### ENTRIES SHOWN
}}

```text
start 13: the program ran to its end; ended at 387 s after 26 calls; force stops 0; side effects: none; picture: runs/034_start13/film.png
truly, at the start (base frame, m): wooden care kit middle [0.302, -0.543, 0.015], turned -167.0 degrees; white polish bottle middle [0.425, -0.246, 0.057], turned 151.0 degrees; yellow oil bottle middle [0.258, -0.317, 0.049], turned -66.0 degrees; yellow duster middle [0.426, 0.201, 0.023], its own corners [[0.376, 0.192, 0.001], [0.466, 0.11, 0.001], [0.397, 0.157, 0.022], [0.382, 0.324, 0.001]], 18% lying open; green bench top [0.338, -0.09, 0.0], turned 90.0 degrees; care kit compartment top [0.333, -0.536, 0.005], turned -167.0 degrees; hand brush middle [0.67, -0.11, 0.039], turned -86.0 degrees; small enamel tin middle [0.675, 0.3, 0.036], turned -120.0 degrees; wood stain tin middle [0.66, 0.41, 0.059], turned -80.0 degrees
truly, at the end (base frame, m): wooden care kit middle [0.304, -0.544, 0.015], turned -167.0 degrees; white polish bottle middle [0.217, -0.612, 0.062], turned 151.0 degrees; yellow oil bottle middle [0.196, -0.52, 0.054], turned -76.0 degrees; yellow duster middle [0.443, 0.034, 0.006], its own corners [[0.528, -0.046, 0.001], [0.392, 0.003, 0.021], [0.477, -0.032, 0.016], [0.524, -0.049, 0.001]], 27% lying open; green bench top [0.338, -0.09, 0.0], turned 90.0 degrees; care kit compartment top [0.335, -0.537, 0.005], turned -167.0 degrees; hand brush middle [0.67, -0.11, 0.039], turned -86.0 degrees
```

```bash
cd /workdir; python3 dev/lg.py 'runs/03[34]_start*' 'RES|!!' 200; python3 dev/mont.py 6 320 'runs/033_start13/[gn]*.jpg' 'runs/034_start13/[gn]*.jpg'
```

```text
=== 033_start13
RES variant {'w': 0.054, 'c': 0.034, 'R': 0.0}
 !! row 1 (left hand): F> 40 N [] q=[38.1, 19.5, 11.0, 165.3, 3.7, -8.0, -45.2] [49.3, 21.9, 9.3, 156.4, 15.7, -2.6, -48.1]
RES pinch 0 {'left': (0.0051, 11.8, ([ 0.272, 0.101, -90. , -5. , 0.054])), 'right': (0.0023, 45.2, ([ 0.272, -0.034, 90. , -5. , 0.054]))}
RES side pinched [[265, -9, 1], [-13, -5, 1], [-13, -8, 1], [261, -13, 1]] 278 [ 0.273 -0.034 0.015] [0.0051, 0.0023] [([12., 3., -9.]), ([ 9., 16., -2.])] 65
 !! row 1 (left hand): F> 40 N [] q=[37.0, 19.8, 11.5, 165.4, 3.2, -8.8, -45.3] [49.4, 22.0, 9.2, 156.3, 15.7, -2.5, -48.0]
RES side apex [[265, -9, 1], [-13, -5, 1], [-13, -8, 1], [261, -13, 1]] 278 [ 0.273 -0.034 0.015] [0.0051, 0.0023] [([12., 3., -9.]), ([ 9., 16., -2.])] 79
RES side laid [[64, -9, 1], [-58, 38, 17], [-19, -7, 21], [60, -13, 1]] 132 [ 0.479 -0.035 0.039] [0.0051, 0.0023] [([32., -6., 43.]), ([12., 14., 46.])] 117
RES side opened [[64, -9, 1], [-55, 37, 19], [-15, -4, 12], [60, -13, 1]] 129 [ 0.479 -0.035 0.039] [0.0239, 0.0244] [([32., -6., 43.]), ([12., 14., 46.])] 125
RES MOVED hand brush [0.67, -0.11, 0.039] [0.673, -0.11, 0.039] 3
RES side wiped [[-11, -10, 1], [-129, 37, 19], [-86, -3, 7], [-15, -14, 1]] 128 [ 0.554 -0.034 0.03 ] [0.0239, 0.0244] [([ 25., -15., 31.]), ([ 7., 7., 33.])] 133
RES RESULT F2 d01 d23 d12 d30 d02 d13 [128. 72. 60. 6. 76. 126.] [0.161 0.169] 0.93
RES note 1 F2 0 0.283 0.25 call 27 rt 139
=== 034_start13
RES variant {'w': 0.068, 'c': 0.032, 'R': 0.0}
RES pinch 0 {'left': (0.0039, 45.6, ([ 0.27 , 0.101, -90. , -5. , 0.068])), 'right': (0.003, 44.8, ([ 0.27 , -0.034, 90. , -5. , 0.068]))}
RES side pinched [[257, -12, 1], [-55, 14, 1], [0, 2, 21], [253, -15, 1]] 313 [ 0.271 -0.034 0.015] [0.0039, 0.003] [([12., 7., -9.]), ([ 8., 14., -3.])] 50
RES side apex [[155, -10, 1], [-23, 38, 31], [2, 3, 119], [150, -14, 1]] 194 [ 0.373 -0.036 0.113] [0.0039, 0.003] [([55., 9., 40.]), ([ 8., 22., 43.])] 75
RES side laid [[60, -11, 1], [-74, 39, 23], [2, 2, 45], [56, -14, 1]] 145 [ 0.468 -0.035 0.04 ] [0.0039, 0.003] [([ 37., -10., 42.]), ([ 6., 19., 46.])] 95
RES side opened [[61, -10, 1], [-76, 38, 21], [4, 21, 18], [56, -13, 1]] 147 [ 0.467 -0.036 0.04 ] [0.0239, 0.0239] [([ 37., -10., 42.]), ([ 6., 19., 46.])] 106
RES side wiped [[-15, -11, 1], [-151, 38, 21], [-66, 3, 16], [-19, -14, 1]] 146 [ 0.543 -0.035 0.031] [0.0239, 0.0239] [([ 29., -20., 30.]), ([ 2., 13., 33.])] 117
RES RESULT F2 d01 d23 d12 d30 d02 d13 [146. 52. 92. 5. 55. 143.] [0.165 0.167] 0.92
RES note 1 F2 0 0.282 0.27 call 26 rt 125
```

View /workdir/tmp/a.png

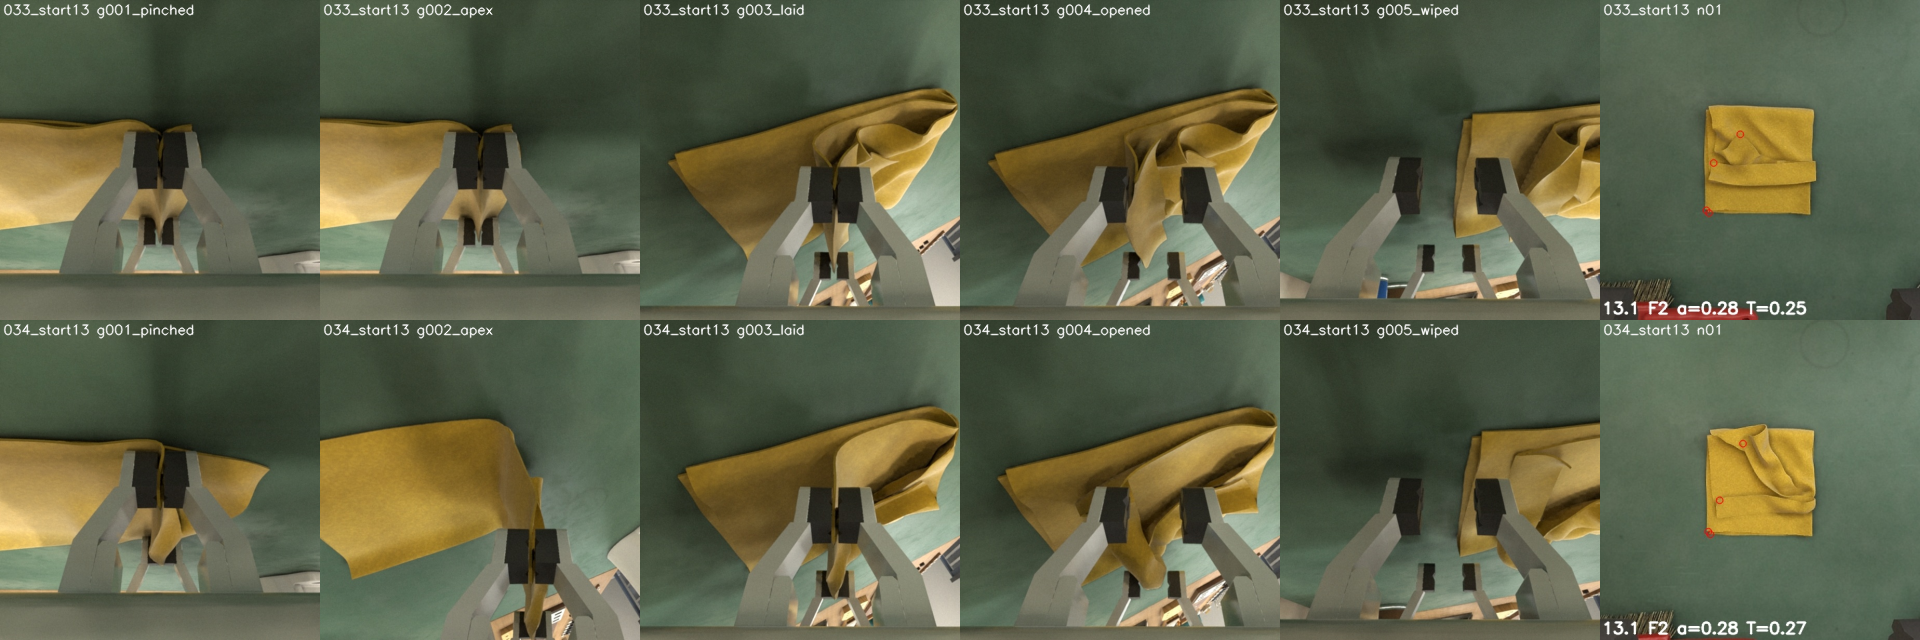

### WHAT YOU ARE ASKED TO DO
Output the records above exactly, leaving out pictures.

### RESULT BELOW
}}

```text
start 13: the program ran to its end; ended at 387 s after 26 calls; force stops 0; side effects: none; picture: runs/034_start13/film.png
truly, at the start (base frame, m): wooden care kit middle [0.302, -0.543, 0.015], turned -167.0 degrees; white polish bottle middle [0.425, -0.246, 0.057], turned 151.0 degrees; yellow oil bottle middle [0.258, -0.317, 0.049], turned -66.0 degrees; yellow duster middle [0.426, 0.201, 0.023], its own corners [[0.376, 0.192, 0.001], [0.466, 0.11, 0.001], [0.397, 0.157, 0.022], [0.382, 0.324, 0.001]], 18% lying open; green bench top [0.338, -0.09, 0.0], turned 90.0 degrees; care kit compartment top [0.333, -0.536, 0.005], turned -167.0 degrees; hand brush middle [0.67, -0.11, 0.039], turned -86.0 degrees; small enamel tin middle [0.675, 0.3, 0.036], turned -120.0 degrees; wood stain tin middle [0.66, 0.41, 0.059], turned -80.0 degrees
truly, at the end (base frame, m): wooden care kit middle [0.304, -0.544, 0.015], turned -167.0 degrees; white polish bottle middle [0.217, -0.612, 0.062], turned 151.0 degrees; yellow oil bottle middle [0.196, -0.52, 0.054], turned -76.0 degrees; yellow duster middle [0.443, 0.034, 0.006], its own corners [[0.528, -0.046, 0.001], [0.392, 0.003, 0.021], [0.477, -0.032, 0.016], [0.524, -0.049, 0.001]], 27% lying open; green bench top [0.338, -0.09, 0.0], turned 90.0 degrees; care kit compartment top [0.335, -0.537, 0.005], turned -167.0 degrees; hand brush middle [0.67, -0.11, 0.039], turned -86.0 degrees
```

```bash
cd /workdir; python3 dev/lg.py 'runs/03[34]_start*' 'RES|!!' 200; python3 dev/mont.py 6 320 'runs/033_start13/[gn]*.jpg' 'runs/034_start13/[gn]*.jpg'
```

```text
=== 033_start13
RES variant {'w': 0.054, 'c': 0.034, 'R': 0.0}
 !! row 1 (left hand): F> 40 N [] q=[38.1, 19.5, 11.0, 165.3, 3.7, -8.0, -45.2] [49.3, 21.9, 9.3, 156.4, 15.7, -2.6, -48.1]
RES pinch 0 {'left': (0.0051, 11.8, ([ 0.272, 0.101, -90. , -5. , 0.054])), 'right': (0.0023, 45.2, ([ 0.272, -0.034, 90. , -5. , 0.054]))}
RES side pinched [[265, -9, 1], [-13, -5, 1], [-13, -8, 1], [261, -13, 1]] 278 [ 0.273 -0.034 0.015] [0.0051, 0.0023] [([12., 3., -9.]), ([ 9., 16., -2.])] 65
 !! row 1 (left hand): F> 40 N [] q=[37.0, 19.8, 11.5, 165.4, 3.2, -8.8, -45.3] [49.4, 22.0, 9.2, 156.3, 15.7, -2.5, -48.0]
RES side apex [[265, -9, 1], [-13, -5, 1], [-13, -8, 1], [261, -13, 1]] 278 [ 0.273 -0.034 0.015] [0.0051, 0.0023] [([12., 3., -9.]), ([ 9., 16., -2.])] 79
RES side laid [[64, -9, 1], [-58, 38, 17], [-19, -7, 21], [60, -13, 1]] 132 [ 0.479 -0.035 0.039] [0.0051, 0.0023] [([32., -6., 43.]), ([12., 14., 46.])] 117
RES side opened [[64, -9, 1], [-55, 37, 19], [-15, -4, 12], [60, -13, 1]] 129 [ 0.479 -0.035 0.039] [0.0239, 0.0244] [([32., -6., 43.]), ([12., 14., 46.])] 125
RES MOVED hand brush [0.67, -0.11, 0.039] [0.673, -0.11, 0.039] 3
RES side wiped [[-11, -10, 1], [-129, 37, 19], [-86, -3, 7], [-15, -14, 1]] 128 [ 0.554 -0.034 0.03 ] [0.0239, 0.0244] [([ 25., -15., 31.]), ([ 7., 7., 33.])] 133
RES RESULT F2 d01 d23 d12 d30 d02 d13 [128. 72. 60. 6. 76. 126.] [0.161 0.169] 0.93
RES note 1 F2 0 0.283 0.25 call 27 rt 139
=== 034_start13
RES variant {'w': 0.068, 'c': 0.032, 'R': 0.0}
RES pinch 0 {'left': (0.0039, 45.6, ([ 0.27 , 0.101, -90. , -5. , 0.068])), 'right': (0.003, 44.8, ([ 0.27 , -0.034, 90. , -5. , 0.068]))}
RES side pinched [[257, -12, 1], [-55, 14, 1], [0, 2, 21], [253, -15, 1]] 313 [ 0.271 -0.034 0.015] [0.0039, 0.003] [([12., 7., -9.]), ([ 8., 14., -3.])] 50
RES side apex [[155, -10, 1], [-23, 38, 31], [2, 3, 119], [150, -14, 1]] 194 [ 0.373 -0.036 0.113] [0.0039, 0.003] [([55., 9., 40.]), ([ 8., 22., 43.])] 75
RES side laid [[60, -11, 1], [-74, 39, 23], [2, 2, 45], [56, -14, 1]] 145 [ 0.468 -0.035 0.04 ] [0.0039, 0.003] [([ 37., -10., 42.]), ([ 6., 19., 46.])] 95
RES side opened [[61, -10, 1], [-76, 38, 21], [4, 21, 18], [56, -13, 1]] 147 [ 0.467 -0.036 0.04 ] [0.0239, 0.0239] [([ 37., -10., 42.]), ([ 6., 19., 46.])] 106
RES side wiped [[-15, -11, 1], [-151, 38, 21], [-66, 3, 16], [-19, -14, 1]] 146 [ 0.543 -0.035 0.031] [0.0239, 0.0239] [([ 29., -20., 30.]), ([ 2., 13., 33.])] 117
RES RESULT F2 d01 d23 d12 d30 d02 d13 [146. 52. 92. 5. 55. 143.] [0.165 0.167] 0.92
RES note 1 F2 0 0.282 0.27 call 26 rt 125
```

View /workdir/tmp/a.png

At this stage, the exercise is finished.